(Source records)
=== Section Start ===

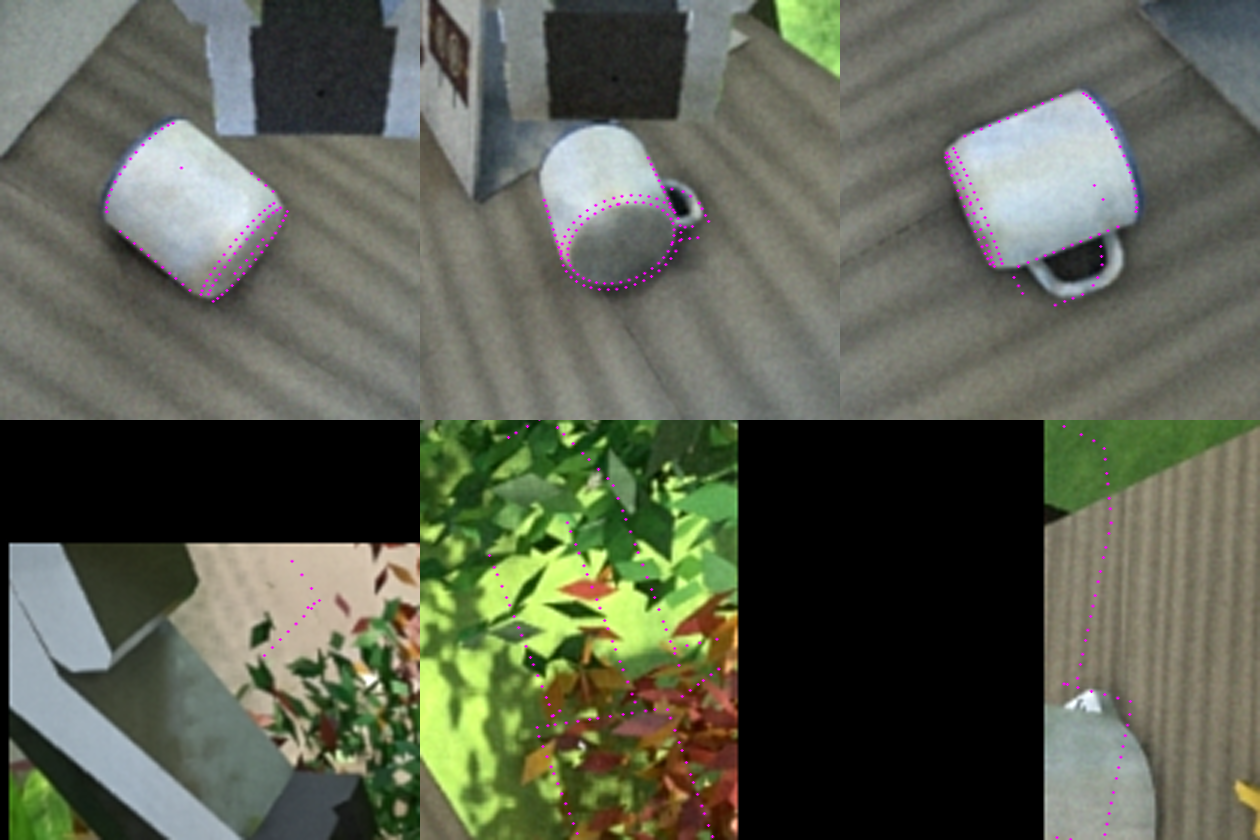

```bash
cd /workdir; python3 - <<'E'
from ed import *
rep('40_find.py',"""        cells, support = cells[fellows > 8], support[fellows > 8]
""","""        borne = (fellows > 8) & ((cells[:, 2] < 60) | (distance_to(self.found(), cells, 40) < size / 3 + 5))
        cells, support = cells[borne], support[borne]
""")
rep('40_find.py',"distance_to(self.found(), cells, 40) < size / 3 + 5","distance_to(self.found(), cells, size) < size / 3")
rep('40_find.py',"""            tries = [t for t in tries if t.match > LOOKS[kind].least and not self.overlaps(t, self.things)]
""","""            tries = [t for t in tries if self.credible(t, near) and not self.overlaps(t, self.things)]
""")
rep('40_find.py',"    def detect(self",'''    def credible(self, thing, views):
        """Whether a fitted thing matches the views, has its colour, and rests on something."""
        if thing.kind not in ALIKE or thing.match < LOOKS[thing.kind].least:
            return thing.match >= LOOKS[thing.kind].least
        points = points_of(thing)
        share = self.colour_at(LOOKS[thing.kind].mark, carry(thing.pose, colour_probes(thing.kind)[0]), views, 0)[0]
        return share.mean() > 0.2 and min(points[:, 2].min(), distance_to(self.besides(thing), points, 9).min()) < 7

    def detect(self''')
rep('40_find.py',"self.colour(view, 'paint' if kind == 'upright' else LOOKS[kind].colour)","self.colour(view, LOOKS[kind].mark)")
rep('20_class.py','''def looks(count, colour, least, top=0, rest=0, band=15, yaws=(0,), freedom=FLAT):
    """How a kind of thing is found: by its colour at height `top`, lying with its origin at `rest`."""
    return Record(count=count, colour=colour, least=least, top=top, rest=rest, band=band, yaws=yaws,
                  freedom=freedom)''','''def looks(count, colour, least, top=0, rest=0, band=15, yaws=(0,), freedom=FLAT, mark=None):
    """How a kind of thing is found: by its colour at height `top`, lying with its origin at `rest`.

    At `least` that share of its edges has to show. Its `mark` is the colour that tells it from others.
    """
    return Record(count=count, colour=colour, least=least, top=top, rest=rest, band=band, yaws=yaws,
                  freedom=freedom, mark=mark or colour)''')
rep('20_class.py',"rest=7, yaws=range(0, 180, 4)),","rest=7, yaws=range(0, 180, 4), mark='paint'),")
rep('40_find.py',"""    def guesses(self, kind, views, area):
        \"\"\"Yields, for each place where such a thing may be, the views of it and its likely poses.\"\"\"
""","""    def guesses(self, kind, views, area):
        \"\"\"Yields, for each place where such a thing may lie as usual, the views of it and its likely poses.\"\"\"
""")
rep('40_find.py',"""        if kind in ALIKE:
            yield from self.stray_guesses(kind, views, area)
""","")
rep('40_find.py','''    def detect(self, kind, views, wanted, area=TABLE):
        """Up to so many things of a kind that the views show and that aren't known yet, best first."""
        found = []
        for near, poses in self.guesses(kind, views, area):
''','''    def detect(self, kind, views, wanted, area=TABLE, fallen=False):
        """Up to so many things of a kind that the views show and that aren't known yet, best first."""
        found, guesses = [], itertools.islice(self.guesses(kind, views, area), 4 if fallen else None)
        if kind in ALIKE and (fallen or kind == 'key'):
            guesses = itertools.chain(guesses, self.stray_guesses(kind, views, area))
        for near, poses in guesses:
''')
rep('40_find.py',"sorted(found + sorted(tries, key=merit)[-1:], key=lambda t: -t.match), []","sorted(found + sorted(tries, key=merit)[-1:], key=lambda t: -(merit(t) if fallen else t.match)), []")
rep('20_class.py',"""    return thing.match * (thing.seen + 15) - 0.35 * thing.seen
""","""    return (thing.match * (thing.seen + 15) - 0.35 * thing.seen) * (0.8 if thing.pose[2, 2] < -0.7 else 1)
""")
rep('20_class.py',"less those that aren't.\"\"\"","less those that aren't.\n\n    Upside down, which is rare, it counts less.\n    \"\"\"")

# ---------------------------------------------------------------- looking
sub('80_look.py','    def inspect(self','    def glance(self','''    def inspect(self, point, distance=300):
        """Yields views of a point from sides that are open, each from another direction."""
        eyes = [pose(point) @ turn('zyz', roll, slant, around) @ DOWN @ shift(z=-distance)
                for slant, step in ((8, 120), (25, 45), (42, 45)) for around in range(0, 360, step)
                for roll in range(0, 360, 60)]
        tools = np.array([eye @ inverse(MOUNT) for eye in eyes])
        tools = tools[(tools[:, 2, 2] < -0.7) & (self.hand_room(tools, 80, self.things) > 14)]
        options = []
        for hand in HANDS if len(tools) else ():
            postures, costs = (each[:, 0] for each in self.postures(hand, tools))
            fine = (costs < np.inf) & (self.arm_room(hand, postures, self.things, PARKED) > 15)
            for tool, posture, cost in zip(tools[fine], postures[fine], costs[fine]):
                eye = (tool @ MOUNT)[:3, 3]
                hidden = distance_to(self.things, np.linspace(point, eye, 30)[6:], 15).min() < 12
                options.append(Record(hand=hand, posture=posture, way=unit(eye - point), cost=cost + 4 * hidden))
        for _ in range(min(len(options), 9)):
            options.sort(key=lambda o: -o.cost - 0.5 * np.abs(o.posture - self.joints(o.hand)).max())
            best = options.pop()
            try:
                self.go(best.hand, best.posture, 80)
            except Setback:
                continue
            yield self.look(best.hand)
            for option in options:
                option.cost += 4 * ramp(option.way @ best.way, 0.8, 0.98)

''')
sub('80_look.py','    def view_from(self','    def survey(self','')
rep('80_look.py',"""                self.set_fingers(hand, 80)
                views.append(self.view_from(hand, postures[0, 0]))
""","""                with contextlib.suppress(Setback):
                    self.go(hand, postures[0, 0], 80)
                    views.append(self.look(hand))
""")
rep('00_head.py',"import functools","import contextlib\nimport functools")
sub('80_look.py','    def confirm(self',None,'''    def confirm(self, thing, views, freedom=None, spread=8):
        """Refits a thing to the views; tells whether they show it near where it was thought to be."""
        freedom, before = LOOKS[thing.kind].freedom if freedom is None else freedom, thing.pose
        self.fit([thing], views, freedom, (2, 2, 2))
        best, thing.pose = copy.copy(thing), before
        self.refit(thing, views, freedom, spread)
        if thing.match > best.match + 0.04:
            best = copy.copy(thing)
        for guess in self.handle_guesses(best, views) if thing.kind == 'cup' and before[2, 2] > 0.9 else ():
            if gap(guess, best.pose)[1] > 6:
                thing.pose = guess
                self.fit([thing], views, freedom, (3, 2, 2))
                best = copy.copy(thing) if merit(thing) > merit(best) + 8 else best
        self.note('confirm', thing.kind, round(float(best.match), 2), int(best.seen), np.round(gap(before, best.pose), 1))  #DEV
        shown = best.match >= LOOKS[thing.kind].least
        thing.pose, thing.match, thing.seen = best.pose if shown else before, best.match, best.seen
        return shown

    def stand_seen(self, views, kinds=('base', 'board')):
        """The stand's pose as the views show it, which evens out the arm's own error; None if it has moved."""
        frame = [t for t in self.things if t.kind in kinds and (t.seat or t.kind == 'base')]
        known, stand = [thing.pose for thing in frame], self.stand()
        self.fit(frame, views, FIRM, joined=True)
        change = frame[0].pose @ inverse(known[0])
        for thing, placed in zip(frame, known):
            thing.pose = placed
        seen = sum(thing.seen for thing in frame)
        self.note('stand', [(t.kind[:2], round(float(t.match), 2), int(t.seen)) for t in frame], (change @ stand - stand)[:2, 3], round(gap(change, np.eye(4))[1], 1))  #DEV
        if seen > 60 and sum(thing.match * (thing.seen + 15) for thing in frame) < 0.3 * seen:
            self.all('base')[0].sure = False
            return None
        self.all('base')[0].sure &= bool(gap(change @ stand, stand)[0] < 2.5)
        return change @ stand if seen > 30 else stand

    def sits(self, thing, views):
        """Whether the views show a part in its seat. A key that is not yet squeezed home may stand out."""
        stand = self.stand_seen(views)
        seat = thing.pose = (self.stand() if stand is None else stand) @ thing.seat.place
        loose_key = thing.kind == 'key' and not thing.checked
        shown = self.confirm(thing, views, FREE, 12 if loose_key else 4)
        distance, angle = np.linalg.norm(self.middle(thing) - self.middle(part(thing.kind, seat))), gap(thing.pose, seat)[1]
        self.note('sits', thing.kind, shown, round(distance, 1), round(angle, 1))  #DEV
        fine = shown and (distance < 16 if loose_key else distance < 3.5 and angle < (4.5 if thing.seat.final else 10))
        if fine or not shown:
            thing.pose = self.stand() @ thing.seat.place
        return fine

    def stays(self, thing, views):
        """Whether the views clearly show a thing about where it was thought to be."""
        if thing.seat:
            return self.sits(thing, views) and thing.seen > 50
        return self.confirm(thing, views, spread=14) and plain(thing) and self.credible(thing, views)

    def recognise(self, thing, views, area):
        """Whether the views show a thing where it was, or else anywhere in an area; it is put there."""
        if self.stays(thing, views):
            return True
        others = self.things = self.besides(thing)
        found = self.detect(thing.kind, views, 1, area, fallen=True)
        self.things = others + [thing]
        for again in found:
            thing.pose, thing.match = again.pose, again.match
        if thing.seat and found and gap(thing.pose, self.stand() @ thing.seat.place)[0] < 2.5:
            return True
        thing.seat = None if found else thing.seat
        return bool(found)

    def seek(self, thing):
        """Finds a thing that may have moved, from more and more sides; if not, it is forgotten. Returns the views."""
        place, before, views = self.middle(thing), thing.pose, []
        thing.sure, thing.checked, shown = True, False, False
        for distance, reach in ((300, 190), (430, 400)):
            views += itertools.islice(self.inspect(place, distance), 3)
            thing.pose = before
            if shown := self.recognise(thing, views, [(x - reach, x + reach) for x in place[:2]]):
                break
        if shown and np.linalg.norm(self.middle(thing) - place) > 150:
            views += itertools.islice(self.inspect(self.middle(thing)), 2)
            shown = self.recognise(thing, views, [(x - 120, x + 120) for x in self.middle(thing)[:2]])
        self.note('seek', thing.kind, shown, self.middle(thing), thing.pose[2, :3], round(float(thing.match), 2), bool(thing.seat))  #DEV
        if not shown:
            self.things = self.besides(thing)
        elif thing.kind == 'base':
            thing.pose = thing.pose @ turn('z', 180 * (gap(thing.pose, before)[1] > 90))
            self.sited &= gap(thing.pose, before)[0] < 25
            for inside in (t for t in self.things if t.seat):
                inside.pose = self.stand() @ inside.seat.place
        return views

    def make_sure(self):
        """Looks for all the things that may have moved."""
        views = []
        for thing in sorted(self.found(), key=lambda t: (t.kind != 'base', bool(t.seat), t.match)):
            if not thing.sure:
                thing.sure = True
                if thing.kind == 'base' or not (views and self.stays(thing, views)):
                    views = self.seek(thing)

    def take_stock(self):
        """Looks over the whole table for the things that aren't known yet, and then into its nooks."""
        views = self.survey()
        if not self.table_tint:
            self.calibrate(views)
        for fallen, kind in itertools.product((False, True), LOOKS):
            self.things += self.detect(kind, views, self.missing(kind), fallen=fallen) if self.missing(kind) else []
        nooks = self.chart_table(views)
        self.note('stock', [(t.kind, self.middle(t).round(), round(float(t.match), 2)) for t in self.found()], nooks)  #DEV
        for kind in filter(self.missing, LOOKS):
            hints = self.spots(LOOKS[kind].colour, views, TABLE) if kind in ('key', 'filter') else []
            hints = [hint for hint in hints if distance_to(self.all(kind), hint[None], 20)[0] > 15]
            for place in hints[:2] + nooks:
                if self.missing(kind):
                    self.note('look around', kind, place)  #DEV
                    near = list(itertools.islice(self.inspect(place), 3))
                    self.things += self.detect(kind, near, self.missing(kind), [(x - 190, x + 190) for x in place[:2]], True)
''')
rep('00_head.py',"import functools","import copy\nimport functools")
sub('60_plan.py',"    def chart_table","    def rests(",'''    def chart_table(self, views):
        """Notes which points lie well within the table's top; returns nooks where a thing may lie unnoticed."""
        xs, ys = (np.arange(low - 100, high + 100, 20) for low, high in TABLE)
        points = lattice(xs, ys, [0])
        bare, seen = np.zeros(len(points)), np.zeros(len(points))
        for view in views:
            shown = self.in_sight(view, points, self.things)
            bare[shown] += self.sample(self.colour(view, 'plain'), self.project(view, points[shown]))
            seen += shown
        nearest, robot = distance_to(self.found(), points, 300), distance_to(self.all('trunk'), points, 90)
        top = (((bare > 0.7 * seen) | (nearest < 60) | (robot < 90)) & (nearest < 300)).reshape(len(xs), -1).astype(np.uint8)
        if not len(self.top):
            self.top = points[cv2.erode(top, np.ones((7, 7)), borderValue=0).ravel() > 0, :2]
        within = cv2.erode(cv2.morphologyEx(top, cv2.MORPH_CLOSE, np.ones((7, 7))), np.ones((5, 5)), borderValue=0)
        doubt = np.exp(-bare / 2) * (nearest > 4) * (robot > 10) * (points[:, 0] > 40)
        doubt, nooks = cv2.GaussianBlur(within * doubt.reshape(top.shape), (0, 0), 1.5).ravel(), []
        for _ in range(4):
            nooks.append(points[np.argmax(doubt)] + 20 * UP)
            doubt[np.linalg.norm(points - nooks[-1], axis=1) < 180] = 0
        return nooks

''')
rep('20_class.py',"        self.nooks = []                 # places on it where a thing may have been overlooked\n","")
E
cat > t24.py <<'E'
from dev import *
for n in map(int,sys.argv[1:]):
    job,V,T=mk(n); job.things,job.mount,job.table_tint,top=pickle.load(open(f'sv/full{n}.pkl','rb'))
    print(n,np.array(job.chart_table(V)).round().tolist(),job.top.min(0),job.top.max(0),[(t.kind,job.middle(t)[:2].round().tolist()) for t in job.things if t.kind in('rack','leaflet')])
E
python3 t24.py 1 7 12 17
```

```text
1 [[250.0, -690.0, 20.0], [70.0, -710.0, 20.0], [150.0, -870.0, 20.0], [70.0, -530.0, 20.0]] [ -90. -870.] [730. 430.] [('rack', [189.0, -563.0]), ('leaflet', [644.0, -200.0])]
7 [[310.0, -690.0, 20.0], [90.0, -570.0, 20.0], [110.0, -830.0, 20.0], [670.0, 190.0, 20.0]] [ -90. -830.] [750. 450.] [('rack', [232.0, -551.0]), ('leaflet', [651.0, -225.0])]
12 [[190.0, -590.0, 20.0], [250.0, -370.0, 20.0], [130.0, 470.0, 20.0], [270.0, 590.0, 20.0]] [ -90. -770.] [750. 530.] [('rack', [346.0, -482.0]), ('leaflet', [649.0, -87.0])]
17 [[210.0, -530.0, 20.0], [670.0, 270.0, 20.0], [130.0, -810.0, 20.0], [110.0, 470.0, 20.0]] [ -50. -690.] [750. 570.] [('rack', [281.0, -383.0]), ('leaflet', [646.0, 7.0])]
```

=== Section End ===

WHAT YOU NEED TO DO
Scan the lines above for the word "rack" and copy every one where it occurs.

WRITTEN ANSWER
    print(n,np.array(job.chart_table(V)).round().tolist(),job.top.min(0),job.top.max(0),[(t.kind,job.middle(t)[:2].round().tolist()) for t in job.things if t.kind in('rack','leaflet')])
1 [[250.0, -690.0, 20.0], [70.0, -710.0, 20.0], [150.0, -870.0, 20.0], [70.0, -530.0, 20.0]] [ -90. -870.] [730. 430.] [('rack', [189.0, -563.0]), ('leaflet', [644.0, -200.0])]
7 [[310.0, -690.0, 20.0], [90.0, -570.0, 20.0], [110.0, -830.0, 20.0], [670.0, 190.0, 20.0]] [ -90. -830.] [750. 450.] [('rack', [232.0, -551.0]), ('leaflet', [651.0, -225.0])]
12 [[190.0, -590.0, 20.0], [250.0, -370.0, 20.0], [130.0, 470.0, 20.0], [270.0, 590.0, 20.0]] [ -90. -770.] [750. 530.] [('rack', [346.0, -482.0]), ('leaflet', [649.0, -87.0])]
17 [[210.0, -530.0, 20.0], [670.0, 270.0, 20.0], [130.0, -810.0, 20.0], [110.0, 470.0, 20.0]] [ -50. -690.] [750. 570.] [('rack', [281.0, -383.0]), ('leaflet', [646.0, 7.0])]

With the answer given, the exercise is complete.